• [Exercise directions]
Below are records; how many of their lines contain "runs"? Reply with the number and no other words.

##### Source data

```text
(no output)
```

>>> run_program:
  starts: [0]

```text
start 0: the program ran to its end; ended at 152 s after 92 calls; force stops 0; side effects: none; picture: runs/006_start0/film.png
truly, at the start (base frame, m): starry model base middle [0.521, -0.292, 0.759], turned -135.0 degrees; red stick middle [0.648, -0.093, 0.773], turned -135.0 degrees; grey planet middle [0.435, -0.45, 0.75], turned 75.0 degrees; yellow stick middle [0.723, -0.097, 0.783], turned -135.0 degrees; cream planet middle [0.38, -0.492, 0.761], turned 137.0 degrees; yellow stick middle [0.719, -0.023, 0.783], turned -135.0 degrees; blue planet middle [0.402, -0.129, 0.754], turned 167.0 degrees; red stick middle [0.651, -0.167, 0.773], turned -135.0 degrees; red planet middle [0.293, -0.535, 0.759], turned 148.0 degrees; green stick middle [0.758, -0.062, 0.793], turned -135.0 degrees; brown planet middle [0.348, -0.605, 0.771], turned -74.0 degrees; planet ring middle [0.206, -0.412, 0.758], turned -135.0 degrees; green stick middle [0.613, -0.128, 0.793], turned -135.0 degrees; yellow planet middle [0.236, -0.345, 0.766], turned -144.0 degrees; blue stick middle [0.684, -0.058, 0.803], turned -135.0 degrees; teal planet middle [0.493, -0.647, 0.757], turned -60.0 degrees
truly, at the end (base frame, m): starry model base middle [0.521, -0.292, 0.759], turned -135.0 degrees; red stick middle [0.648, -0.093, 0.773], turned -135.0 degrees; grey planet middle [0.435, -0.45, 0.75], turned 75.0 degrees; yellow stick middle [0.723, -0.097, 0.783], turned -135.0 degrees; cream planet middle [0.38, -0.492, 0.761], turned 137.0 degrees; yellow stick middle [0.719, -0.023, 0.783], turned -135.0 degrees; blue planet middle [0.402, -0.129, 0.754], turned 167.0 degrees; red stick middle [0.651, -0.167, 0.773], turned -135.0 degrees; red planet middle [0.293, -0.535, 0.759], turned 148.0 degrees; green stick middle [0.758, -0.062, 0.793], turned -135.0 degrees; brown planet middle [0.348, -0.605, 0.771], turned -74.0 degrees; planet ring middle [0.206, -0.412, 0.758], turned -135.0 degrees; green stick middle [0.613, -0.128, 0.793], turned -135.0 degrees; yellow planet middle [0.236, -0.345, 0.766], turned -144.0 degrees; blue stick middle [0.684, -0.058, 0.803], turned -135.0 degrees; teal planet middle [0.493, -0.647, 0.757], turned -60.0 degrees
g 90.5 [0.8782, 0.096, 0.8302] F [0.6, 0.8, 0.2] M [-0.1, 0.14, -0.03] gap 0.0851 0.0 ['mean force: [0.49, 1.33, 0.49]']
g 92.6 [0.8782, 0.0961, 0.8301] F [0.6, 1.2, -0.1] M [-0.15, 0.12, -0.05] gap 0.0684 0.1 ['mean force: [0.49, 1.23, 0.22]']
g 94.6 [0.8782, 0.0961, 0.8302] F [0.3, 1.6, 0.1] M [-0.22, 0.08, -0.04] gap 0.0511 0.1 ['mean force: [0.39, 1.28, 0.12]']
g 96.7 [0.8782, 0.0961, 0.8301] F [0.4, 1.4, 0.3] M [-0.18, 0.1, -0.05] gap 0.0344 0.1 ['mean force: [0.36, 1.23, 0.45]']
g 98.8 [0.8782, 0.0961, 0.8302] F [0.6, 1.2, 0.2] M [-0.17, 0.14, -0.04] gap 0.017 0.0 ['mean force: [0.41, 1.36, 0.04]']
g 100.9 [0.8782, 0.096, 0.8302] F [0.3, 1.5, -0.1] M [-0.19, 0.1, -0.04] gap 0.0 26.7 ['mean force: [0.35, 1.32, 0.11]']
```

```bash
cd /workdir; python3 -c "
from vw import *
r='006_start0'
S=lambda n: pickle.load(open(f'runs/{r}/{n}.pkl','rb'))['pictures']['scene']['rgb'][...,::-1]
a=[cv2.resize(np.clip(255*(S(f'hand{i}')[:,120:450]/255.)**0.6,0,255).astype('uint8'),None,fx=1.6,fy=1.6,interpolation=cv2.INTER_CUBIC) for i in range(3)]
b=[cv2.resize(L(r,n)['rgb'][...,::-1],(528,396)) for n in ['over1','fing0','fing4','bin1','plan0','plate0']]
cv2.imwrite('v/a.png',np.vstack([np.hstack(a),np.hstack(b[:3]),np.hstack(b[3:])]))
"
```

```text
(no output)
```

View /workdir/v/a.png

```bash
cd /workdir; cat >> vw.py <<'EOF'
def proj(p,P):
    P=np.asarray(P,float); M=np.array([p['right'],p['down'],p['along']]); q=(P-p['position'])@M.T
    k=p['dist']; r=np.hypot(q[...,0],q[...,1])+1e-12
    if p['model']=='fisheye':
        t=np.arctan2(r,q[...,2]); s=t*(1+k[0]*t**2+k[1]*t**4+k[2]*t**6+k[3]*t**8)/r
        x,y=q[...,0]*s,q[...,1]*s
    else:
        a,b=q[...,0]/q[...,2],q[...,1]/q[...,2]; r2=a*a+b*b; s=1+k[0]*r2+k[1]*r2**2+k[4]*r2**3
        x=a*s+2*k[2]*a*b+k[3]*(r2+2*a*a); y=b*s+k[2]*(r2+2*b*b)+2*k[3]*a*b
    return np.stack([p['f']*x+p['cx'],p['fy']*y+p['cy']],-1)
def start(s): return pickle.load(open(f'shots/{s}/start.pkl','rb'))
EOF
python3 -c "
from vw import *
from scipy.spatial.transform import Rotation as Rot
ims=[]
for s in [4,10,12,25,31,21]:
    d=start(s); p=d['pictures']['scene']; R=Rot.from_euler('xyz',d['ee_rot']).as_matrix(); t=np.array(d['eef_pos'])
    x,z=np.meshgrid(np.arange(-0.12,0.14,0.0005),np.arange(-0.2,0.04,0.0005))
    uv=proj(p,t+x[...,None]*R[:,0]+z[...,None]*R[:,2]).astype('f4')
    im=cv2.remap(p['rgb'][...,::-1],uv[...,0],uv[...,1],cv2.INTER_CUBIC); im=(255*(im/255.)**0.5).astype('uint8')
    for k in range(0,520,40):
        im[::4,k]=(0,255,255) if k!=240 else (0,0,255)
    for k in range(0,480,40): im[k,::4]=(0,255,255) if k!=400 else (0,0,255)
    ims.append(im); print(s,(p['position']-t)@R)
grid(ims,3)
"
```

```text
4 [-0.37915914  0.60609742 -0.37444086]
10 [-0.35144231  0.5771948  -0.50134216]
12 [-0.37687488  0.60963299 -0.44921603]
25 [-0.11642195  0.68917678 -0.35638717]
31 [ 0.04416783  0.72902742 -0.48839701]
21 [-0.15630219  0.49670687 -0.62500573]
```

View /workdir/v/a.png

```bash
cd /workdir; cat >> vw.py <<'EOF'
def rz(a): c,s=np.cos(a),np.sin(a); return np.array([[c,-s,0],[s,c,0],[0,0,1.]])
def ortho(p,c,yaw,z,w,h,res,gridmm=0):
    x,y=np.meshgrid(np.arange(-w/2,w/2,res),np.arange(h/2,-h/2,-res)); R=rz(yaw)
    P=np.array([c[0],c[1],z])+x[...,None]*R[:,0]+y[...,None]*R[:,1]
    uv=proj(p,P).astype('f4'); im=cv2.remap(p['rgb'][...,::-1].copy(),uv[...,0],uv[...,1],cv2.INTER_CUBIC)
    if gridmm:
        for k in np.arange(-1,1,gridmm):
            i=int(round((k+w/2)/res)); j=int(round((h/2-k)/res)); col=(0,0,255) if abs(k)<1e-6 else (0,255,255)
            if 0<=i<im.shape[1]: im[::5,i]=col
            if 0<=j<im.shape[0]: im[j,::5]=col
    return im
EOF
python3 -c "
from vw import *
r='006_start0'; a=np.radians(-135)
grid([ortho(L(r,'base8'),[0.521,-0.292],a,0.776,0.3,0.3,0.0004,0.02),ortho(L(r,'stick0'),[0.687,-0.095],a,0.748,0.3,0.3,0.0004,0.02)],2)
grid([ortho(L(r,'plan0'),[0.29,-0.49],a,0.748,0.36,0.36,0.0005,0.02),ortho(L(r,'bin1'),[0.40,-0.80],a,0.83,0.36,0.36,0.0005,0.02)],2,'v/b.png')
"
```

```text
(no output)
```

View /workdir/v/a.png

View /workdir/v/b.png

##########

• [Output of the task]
2